Uit de (Nederlandse) parlementaire geschiedenis blijkt dat het begrip ‘wet’ verwijst naar bepalingen van fundamentele aard of ‘sterk dwingend recht’, waarbij is gedacht aan ‘zeer zwaarwegende dwingendrechtelijke bepalingen’. De inrichtingsvrijheid brengt volgens de Hoge Raad mee dat een kerkgenootschap de rechtsverhouding tot een geestelijk ambtsdrager in zijn statuut in beginsel naar eigen inzicht kan vormgeven. Daarbij is afwijking van dwingend recht mogelijk, tenzij dat recht een belang van zo fundamentele aard beschermt dat afwijking van dat dwingend recht in de omstandigheden van het geval, ondanks de aan kerkgenootschappen toekomende inrichtingsvrijheid, niet kan worden aanvaard.

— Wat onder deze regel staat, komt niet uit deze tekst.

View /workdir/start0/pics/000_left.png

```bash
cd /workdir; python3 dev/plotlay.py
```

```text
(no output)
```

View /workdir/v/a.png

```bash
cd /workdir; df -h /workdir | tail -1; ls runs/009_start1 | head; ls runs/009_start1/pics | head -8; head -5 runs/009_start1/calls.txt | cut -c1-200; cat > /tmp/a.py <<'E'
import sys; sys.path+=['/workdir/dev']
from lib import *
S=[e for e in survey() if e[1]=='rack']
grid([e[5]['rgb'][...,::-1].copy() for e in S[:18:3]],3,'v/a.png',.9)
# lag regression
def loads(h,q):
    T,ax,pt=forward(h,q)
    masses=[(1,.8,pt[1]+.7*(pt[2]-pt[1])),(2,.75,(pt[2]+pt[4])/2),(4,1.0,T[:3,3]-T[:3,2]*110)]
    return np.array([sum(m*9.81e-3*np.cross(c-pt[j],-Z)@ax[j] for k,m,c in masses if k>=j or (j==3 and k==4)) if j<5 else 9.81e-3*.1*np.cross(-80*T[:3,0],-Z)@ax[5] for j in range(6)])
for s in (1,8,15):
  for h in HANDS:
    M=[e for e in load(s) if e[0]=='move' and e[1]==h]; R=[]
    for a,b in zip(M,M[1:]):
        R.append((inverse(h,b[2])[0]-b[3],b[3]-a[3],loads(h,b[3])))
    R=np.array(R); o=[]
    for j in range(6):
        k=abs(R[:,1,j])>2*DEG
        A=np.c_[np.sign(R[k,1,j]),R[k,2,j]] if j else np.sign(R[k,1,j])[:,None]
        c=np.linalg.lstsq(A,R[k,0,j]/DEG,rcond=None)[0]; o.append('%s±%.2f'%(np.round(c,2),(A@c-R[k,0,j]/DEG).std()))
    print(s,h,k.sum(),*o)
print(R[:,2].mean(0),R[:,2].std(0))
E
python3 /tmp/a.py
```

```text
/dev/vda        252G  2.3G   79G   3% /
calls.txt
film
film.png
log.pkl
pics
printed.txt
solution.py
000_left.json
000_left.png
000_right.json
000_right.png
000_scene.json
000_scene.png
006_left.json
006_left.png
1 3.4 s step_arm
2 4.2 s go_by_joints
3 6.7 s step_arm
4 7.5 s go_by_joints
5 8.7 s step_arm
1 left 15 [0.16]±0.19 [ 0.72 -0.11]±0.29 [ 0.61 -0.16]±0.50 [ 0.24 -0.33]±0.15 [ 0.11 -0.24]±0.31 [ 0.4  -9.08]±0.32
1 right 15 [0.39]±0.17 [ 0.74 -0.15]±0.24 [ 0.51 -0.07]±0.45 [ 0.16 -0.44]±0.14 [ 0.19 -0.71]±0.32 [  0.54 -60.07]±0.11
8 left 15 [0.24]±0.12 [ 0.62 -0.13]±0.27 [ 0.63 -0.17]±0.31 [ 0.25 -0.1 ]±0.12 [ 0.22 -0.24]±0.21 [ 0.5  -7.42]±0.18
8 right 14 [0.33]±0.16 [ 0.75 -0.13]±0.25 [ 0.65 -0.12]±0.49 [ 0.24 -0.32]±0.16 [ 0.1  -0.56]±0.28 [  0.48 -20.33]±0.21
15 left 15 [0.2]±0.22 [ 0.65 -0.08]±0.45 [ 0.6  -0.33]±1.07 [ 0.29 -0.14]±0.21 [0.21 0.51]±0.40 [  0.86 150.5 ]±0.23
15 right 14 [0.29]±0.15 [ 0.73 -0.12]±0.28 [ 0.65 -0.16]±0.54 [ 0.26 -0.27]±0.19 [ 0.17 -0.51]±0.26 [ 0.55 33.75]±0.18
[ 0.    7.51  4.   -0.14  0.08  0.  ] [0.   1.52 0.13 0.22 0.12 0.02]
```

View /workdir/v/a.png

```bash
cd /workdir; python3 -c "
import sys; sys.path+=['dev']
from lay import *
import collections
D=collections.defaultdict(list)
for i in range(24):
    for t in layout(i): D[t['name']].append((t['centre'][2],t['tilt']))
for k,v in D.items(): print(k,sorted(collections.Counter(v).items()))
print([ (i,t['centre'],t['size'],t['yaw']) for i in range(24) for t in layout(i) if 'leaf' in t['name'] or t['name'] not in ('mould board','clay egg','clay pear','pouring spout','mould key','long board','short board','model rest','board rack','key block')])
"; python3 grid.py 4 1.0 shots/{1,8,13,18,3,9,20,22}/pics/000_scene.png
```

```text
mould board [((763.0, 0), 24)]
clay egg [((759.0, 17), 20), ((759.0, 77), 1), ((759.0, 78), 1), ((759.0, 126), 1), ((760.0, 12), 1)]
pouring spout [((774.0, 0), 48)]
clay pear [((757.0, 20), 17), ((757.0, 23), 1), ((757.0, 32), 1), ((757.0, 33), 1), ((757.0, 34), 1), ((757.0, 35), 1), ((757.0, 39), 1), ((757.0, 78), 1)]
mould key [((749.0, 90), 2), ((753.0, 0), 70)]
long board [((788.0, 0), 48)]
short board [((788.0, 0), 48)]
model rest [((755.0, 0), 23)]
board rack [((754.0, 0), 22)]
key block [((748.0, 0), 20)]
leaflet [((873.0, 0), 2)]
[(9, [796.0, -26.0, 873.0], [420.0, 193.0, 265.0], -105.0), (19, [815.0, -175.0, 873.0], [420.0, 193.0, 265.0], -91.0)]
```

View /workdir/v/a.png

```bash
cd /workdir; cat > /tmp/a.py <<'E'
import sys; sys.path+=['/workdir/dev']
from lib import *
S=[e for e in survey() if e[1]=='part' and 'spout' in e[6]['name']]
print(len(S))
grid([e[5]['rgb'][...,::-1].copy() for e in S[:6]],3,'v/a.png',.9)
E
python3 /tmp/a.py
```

In deze zaak heeft het kerkgenootschap eigen regelingen over de rechtsverhouding tot zijn predikant vastgelegd in een statuut. Die verhouding is een interne kerkelijke verhouding, die het kerkgenootschap in zijn statuut heeft vormgegeven. Met de daarin voorkomende bepalingen is onmiskenbaar beoogd de toepasselijkheid van de bepalingen van het arbeidsrecht (titel 10 van Boek 7 BW-NL) op die verhouding uit te sluiten. De in die bepalingen uitgewerkte ontslagregeling wijkt volgens de Hoge Raad niet zodanig af van het dwingend recht waarop de predikant zich in dit geding beroept dat daardoor belangen van fundamentele aard worden geschonden.

Karel Frielink
(advocaat)

(7 oktober 2019)

.

.

Comments are closed.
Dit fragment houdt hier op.